Makarios, BM Barış Gücü’nü “benim daimi turistlerim” diye takdim ediyordu ve bu Barış Gücü 47 yıldır, Ortaklık Devletini kan ve terör ile yıkmış olan Rum idaresini meşru hükümet olarak tanımakla mükelleftir. Hâlâ, Kıbrıs meselesi niye halledilmiyor diye soran mı var?
30 Nisan 1964’de İngiltere Başbakanı 11 sayılı telegraf ile New York’a şu direktifi veriyor: Makarios Kıbrıs’ın Hükümeti değildir. BM’nin yapması gereken ilk iş Makarios ile Dr. Küçük’ün birlikte toplanmalarını da ısrar ve BM’nin  (Kıbrıs konusunda) her ikisi ile birlikte işlev yapması değil midir? Makarios Kıbrıs Hükümeti değildir”.

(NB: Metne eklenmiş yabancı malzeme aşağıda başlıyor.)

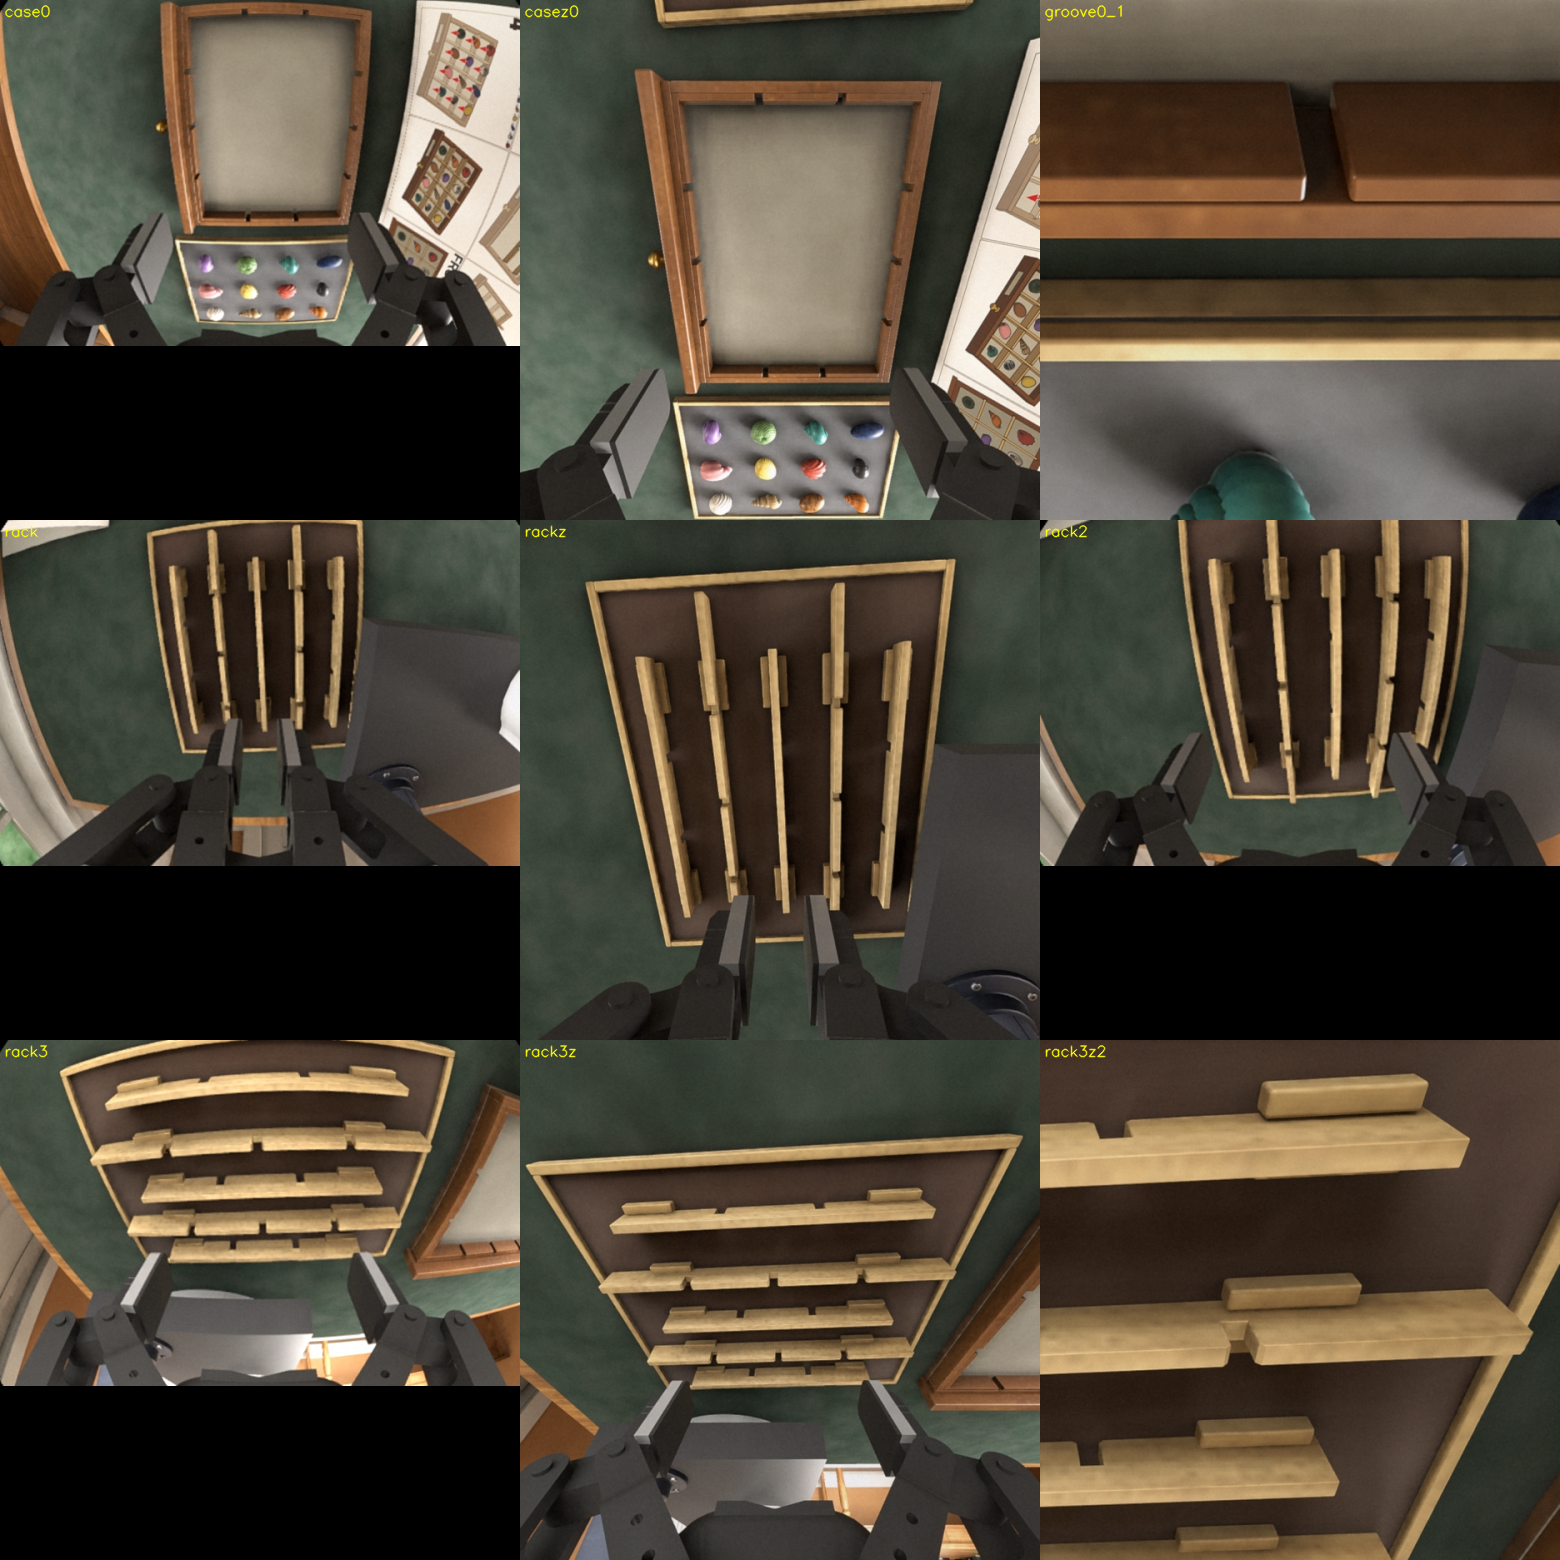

Güvenlik Konseyinde alınmış olan ve eli kanlı Makarios’un yüzde yüz Rumlardan oluşan idaresini meşru hükümet addeden Mart 1964 kararından bir ay sonra garantör İngiltere’nin Başbakanı gerçekleri görüyor ve BM sekretaryasının ikazını istiyor! Peki; sonra ne oldu da garantör İngiltere yüz seksen derece dönüş yaptı? Kıbrıs meselesinin 47. yılında Kıbrıs’ın gerçeklerini bilmeyen mi var? O halde Kıbrıs Türklerine bu zulüm niye? İnsanlığa ve Barışa hizmet  etmiş olan garantör Türkiye’ye AB’nin ve diğerlerinin devam eden haksızlığı niye?
Buna boyun eğilmeyeceğini gür sesle haykırmak zamanı şimdidir!